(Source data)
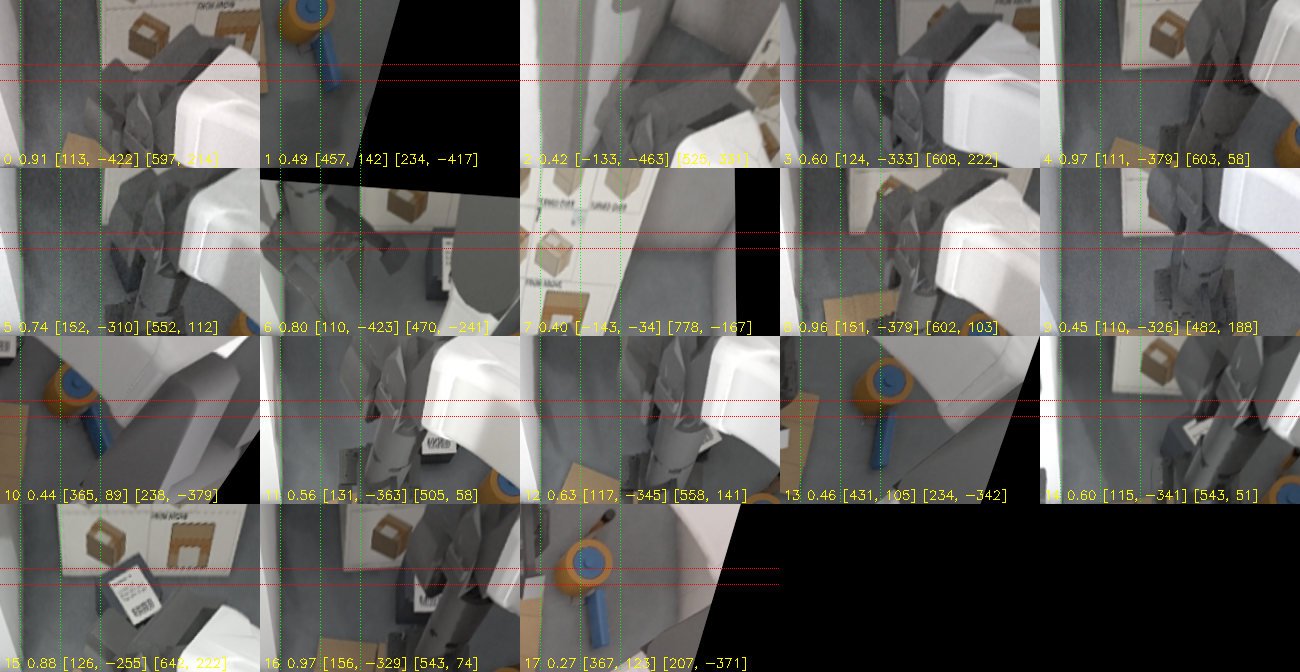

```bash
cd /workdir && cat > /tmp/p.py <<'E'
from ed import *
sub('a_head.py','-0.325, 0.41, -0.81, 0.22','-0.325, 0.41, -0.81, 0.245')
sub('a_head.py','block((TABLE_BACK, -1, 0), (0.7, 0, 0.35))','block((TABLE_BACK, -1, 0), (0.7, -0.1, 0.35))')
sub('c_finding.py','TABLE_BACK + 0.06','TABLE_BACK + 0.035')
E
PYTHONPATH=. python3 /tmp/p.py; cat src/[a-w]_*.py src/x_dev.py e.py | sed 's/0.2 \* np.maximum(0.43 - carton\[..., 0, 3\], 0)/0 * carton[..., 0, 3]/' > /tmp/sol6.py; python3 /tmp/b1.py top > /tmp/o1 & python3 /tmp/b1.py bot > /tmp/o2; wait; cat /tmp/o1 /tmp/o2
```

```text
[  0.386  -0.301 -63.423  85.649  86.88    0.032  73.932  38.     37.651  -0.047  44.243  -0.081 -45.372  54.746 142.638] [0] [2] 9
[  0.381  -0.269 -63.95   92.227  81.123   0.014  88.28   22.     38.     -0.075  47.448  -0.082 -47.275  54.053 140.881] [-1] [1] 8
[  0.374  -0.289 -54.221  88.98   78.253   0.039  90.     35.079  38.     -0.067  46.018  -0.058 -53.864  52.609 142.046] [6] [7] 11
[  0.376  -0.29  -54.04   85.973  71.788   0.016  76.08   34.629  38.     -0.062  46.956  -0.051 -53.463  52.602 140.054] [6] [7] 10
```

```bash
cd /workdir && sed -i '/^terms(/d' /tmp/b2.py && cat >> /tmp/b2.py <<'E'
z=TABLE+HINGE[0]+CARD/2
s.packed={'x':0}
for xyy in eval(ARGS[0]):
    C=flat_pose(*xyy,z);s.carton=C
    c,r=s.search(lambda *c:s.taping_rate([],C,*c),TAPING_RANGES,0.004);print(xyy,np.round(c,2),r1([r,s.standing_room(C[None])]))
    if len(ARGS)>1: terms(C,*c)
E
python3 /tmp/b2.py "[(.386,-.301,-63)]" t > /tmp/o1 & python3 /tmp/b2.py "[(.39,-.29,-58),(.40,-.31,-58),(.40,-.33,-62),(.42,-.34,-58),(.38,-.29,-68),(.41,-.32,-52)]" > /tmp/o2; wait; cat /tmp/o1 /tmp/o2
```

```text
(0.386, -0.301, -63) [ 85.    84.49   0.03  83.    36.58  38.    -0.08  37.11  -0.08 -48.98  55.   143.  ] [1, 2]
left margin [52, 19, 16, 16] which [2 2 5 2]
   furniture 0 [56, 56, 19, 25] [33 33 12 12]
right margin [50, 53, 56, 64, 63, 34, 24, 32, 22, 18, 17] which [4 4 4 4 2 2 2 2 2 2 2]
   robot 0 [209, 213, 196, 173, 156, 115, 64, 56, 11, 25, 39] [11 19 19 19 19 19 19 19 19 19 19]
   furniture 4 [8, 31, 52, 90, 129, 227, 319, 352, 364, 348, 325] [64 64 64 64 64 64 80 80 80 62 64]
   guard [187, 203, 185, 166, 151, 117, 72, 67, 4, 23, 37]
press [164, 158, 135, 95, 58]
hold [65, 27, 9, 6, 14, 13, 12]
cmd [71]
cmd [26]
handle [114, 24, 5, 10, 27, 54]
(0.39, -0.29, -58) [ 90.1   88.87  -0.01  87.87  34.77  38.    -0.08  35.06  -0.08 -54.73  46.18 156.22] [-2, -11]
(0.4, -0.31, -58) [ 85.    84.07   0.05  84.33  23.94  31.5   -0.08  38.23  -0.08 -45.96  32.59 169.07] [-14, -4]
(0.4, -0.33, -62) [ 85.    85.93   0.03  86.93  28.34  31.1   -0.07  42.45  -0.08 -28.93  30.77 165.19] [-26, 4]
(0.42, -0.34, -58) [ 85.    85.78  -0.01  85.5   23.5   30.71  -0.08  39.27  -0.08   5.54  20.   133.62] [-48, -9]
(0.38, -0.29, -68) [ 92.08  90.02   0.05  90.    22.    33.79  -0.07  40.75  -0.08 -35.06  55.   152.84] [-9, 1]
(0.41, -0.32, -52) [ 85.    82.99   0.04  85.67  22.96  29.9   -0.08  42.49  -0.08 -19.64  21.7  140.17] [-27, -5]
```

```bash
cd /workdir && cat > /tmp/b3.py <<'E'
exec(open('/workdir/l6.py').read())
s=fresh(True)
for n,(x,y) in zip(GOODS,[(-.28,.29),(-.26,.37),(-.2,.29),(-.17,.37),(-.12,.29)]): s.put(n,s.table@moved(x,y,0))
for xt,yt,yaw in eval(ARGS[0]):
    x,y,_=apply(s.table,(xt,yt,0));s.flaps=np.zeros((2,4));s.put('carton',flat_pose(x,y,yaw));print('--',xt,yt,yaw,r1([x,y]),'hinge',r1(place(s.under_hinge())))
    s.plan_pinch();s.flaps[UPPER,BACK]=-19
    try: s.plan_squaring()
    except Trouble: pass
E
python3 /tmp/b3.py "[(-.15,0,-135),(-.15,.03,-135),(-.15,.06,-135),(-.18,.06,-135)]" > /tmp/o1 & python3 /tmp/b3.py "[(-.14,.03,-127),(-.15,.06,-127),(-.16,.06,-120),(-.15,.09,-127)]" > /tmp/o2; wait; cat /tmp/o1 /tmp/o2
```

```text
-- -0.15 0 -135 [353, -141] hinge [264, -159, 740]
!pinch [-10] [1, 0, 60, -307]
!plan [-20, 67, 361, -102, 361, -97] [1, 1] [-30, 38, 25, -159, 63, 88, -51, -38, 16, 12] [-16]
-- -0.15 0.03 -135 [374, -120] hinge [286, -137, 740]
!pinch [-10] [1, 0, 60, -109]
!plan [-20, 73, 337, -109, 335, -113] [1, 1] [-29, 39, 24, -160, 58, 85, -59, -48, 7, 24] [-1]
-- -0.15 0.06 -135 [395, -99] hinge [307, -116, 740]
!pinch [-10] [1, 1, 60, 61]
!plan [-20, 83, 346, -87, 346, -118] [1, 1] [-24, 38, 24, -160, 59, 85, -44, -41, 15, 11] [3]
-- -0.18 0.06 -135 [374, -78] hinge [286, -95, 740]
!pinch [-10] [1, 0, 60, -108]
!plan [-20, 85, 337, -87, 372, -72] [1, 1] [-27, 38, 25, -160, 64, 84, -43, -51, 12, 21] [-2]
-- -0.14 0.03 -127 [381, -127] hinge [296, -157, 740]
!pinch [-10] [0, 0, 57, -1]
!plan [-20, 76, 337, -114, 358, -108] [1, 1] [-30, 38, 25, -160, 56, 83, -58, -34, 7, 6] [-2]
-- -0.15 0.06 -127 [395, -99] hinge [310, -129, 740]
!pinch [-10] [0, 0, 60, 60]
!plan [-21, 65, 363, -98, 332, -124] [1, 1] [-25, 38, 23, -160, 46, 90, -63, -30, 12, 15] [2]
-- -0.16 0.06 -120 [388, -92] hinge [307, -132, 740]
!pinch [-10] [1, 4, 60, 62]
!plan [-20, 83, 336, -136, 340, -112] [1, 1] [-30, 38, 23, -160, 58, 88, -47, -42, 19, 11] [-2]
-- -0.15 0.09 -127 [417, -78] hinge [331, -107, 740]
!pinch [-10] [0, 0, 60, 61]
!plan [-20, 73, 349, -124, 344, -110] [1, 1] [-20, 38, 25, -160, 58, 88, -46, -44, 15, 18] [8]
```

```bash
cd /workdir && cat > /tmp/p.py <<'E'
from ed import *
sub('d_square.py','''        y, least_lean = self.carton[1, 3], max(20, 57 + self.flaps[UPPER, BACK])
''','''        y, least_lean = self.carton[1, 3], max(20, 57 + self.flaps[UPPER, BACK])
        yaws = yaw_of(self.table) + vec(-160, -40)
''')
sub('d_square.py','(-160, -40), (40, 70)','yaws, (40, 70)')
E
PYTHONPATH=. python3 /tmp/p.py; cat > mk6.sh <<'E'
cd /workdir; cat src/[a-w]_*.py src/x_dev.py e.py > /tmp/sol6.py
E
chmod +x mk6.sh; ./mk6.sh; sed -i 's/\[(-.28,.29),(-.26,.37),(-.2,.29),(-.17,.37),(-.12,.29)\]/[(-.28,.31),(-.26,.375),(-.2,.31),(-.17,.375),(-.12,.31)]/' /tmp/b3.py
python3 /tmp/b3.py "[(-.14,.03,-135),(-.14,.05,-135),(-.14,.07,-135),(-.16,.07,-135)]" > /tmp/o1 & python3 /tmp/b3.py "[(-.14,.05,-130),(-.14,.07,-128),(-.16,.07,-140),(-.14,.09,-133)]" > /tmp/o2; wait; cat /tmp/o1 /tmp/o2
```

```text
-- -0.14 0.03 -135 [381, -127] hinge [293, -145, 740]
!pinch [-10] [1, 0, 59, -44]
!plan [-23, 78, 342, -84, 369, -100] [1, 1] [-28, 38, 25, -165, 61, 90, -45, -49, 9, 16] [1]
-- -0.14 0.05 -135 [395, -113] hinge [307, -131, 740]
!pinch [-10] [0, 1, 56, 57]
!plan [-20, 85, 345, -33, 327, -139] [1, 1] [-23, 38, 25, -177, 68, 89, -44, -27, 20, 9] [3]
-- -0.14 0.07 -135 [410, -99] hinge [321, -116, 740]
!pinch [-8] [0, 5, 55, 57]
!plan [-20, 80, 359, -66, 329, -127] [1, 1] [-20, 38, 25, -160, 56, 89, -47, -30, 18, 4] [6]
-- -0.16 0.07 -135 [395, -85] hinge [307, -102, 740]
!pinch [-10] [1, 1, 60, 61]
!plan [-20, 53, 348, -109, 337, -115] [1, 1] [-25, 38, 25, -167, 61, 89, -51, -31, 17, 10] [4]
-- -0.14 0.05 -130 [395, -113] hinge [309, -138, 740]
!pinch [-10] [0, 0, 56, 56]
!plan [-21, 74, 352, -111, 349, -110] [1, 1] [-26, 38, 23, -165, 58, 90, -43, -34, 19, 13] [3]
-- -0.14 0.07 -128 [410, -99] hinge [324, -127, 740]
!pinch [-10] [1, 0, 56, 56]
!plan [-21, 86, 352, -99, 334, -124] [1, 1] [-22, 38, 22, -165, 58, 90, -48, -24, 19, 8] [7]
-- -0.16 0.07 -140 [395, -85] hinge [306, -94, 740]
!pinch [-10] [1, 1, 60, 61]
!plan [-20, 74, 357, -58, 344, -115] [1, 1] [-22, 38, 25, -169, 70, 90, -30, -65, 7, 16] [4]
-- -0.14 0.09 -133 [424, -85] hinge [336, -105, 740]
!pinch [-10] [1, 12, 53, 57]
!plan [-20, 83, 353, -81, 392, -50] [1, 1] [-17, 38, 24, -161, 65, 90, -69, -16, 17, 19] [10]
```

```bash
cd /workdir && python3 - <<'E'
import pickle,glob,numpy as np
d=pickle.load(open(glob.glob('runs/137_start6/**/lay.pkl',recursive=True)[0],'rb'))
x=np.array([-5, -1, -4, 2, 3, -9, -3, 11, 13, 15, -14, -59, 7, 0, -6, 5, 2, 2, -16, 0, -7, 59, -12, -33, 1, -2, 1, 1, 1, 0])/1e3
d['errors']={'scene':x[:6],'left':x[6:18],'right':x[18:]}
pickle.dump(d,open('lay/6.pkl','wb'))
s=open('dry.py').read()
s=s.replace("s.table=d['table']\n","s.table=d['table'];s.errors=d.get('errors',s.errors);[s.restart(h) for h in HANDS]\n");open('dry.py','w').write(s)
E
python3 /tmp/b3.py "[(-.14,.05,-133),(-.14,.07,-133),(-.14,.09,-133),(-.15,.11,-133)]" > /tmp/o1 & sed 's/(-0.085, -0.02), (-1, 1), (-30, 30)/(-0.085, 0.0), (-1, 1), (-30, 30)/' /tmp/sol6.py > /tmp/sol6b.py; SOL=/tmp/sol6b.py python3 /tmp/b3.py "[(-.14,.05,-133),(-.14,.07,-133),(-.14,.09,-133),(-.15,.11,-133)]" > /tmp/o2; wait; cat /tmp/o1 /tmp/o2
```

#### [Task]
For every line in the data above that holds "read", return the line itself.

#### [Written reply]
exec(open('/workdir/l6.py').read())
s=open('dry.py').read()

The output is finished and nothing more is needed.